Toute personne traitant des données à caractère personnel vous le dira. La principale difficulté résultant du droit de la protection des données est le recueil du consentement.

Alors quand il s’agit de données à caractère personnel relatives à la santé, cela devient rapidement la « croix et la bannière », si vous permettez l’expression. Le professionnel de santé doit ainsi recueillir le consentement à la réalisation de l’acte de diagnostic, de soins ou de prévention qu’il envisage, la collecte et l’hébergement des données à caractère personnel relatives au patient, l’accès à son historique des remboursements, le partage des informations médicales avec d’autres professionnels participant à la prise en charge…

Et cet inventaire à la Prévert n’est nullement exhaustif.

 

En matière de don du sang, un établissement de santé a considéré que le recueil du consentement au traitement de données à caractère personnel n’était pas une obligation.

Il a donc recueilli et conservé une donnée sensible, l’orientation sexuelle du donneur. En l’occurrence, le donneur s’est donc vu opposer un refus, lors de son 2nd don, du fait de son homosexualité.

 

Le donneur a déposé plainte pour discrimination à raison de l’orientation sexuelle. Et l’affaire est remontée jusqu’à la Cour de Cassation (Crim., 8 juillet 2015, n° 13-86267).

Le grief de discrimination a rapidement été écarté. En revanche, les juges ont recherché si la responsabilité de l’établissement de santé ne pouvait pas être engagée sur la base des dispositions pénales relatives à la loi Informatique et Libertés, du fait de l’absence de consentement.

La Cour de Cassation a alors recherché si les exceptions à l’obligation de recueil du consentement prévu par la loi Informatique et Libertés ne pouvaient pas trouver application. En l’occurrence, les juges ont estimé que la collecte des données relatives à l’orientation sexuelle des donneurs de sang entrait dans le cadre de l’exception permettant la collecte sans consentement, lorsqu’elle est réalisée aux fins de la médecine préventive, des diagnostics médicaux, de l’administration de soins ou de traitements, ou de la gestion de services de santé, et mis en oeuvre par un membre d’une profession de santé, ou par une autre personne soumise au secret professionnel. Ici, les juges n’hésitent pas à forcer le cadre, puisqu’un donneur de sang n’est pas le bénéficiaire d’un acte de médecine préventive, de diagnostics médicaux, de soins ou de traitements.
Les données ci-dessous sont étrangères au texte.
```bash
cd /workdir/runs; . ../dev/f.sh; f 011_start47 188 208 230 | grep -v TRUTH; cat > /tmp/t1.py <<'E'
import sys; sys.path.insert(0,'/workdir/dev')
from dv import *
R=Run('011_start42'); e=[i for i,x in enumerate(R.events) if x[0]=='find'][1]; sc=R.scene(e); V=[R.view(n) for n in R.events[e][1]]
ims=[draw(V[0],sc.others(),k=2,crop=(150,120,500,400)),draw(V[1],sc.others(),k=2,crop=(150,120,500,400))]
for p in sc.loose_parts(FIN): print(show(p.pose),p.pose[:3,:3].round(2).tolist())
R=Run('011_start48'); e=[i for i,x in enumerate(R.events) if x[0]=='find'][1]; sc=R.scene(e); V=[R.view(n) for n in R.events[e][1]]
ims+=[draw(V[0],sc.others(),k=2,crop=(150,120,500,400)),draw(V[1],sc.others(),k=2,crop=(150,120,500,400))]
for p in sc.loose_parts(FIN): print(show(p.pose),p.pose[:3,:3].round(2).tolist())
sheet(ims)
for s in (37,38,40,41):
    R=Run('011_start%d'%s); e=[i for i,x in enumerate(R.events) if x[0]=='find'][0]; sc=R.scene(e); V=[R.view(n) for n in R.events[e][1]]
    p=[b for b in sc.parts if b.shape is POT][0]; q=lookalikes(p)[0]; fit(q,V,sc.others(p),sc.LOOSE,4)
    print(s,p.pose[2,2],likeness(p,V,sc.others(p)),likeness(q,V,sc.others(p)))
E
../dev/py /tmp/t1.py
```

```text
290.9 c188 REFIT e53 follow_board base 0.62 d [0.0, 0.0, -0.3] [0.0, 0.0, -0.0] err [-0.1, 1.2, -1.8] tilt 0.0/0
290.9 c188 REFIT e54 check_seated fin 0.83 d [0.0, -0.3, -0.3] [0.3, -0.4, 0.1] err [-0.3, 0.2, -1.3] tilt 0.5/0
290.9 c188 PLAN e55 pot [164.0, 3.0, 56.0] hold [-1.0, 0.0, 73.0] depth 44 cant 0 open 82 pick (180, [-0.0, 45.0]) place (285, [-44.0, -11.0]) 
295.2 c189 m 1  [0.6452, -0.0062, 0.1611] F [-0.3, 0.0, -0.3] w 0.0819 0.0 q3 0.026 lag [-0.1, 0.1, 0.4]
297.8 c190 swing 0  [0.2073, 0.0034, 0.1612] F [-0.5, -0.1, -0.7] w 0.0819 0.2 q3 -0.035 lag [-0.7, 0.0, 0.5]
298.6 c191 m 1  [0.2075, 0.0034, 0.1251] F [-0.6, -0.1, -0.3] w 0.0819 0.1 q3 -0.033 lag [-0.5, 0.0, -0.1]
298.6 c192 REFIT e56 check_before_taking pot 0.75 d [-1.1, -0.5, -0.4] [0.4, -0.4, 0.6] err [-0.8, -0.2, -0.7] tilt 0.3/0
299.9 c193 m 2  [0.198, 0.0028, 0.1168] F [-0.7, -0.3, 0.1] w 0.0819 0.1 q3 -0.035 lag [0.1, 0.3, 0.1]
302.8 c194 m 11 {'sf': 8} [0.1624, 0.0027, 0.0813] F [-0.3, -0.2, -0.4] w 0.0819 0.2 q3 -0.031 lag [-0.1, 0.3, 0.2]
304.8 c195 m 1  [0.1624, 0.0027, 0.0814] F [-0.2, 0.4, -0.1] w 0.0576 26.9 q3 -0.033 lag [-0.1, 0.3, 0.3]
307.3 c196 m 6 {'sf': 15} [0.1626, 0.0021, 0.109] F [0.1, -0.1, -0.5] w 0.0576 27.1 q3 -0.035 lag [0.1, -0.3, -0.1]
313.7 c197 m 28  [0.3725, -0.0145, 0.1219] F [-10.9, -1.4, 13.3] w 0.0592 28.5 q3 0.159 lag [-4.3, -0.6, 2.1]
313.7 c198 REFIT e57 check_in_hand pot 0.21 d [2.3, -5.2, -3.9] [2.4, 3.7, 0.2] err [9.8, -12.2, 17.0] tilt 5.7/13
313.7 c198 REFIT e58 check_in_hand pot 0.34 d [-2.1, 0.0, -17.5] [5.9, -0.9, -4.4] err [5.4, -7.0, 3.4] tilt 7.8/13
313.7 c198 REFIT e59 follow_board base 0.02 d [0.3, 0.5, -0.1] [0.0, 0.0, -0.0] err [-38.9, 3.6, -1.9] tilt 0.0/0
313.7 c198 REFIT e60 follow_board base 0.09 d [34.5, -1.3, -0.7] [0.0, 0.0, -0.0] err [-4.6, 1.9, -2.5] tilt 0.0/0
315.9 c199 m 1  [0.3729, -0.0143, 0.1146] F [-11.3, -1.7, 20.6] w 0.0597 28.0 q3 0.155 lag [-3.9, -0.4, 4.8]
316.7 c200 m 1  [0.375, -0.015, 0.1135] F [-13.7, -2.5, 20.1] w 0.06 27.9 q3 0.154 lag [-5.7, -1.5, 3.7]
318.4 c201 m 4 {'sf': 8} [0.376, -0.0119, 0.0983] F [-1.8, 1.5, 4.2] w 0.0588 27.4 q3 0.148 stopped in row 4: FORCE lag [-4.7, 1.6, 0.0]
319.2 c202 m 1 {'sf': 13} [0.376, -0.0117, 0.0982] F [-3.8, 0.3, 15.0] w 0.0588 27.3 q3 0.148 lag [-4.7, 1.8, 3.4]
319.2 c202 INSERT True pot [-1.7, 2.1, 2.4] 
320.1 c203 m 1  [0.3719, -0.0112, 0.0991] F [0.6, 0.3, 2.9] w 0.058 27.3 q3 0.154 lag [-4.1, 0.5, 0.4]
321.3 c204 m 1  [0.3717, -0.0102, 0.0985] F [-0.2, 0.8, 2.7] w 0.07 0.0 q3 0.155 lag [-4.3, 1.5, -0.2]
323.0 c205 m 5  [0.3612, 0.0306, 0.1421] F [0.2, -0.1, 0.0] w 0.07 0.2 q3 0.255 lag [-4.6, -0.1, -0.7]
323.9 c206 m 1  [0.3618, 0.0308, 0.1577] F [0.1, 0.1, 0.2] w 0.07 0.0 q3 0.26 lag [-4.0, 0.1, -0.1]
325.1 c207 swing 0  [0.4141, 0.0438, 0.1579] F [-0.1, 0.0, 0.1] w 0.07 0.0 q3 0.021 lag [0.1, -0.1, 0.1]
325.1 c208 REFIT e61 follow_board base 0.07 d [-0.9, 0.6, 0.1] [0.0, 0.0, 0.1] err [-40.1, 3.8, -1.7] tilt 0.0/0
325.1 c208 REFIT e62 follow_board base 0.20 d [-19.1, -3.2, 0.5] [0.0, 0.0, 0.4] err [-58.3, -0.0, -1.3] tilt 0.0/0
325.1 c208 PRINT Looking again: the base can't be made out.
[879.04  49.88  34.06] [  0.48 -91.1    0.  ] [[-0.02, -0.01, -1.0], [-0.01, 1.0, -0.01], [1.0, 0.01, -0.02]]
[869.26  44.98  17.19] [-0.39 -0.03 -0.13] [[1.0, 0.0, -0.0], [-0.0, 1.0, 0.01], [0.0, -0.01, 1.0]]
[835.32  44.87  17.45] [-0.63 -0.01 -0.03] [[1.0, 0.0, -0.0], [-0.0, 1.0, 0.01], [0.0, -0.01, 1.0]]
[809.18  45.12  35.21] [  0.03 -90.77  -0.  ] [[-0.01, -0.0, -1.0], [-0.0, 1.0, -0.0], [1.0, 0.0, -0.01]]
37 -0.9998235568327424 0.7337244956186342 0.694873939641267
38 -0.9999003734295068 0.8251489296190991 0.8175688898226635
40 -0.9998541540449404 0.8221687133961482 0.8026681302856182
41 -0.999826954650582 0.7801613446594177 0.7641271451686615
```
Ils ont par ailleurs précisé que la mise en œuvre de cette exception par l’hôpital constituait une mesure légitime, nécessaire à la protection de la santé, définie par la loi avec suffisamment de précision pour éviter l’arbitraire, et de nature à assurer, en l’état, entre le respect de la vie privée et la sauvegarde de la santé publique, une conciliation qui n’est pas déséquilibrée.

 

Je vous imagine déjà vous réjouir en vous disant, ça y est, le consentement, c’est fini.

Non. Bien au contraire. Ou plus précisément, pas totalement.

 

En matière sanitaire, les difficultés relatives au consentement sont liées aux dispositions du Code de la Santé Publique – et non pas à la loi Informatique et Libertés, dont l’application peut être écartée, dans certaines circonstances et sous certaines réserves.

C’est en effet ce Code qui exige le recueil systématique du consentement – expressément ou tacitement (cas de la non-opposition).

 

Maintenant, soyons honnêtes, la faute n’incombe pas au seul législateur.

Cet arrêt de la Cour de Cassation met en évidence le hiatus existant entre la CNIL, la pratique et son appréciation par le juge répressif.

En effet, là où la première se montre extrêmement stricte en matière de consentement, le juge semble enclin à faire preuve de plus de réalisme, en acceptant la mise en œuvre – dans des situations légitimes – des exceptions au consentement prévues dans la loi Informatique et Libertés.

 

Espérons que la prochaine adoption du Règlement Général relatif à la Protection des Données (RGPD), texte d’application directe et uniforme sur le territoire de l’Union Européenne, libéralisera la question du consentement.